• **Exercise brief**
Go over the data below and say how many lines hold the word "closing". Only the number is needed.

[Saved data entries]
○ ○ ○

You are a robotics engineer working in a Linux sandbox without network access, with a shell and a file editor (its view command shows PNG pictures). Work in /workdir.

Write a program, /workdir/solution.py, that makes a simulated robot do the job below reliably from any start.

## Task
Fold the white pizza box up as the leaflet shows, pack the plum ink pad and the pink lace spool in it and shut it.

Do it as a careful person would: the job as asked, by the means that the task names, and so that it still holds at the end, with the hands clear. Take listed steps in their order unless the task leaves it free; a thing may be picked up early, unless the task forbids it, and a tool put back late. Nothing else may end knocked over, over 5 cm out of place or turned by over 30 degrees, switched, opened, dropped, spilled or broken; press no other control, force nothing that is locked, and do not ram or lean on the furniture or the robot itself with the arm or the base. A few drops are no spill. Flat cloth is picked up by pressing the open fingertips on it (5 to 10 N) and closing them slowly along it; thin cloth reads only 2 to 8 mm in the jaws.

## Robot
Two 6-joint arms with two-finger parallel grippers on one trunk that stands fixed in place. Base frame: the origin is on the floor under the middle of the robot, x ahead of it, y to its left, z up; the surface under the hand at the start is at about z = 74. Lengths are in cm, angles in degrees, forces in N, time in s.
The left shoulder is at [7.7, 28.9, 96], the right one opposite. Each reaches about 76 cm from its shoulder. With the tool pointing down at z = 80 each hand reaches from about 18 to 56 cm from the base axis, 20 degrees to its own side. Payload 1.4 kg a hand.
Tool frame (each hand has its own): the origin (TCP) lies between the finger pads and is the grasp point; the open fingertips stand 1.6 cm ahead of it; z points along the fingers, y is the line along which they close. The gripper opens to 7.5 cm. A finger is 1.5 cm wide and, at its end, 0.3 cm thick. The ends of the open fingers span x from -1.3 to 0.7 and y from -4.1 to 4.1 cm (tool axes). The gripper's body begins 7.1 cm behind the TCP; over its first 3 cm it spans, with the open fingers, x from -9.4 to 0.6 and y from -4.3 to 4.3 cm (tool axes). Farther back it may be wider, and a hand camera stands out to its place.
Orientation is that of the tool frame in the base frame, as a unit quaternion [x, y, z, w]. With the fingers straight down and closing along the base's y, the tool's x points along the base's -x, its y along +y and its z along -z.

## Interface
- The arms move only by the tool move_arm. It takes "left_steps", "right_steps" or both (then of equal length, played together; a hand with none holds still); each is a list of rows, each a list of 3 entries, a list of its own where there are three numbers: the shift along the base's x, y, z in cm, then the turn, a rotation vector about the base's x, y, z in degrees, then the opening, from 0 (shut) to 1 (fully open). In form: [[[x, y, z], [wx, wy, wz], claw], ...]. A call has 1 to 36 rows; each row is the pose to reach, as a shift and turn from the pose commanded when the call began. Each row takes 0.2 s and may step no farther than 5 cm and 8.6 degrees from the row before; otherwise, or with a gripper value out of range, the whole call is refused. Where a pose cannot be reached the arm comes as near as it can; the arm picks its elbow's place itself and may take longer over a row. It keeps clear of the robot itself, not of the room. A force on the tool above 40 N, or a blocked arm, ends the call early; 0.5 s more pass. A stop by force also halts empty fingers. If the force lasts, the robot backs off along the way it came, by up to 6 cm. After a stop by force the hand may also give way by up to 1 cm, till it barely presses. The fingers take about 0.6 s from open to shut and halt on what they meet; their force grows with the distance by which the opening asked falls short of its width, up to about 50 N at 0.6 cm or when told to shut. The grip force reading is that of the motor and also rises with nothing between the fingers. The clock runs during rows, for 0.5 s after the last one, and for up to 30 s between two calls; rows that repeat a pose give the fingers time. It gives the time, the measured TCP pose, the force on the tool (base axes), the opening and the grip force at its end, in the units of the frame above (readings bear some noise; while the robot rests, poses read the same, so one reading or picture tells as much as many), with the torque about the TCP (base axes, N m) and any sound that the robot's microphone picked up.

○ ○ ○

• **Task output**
2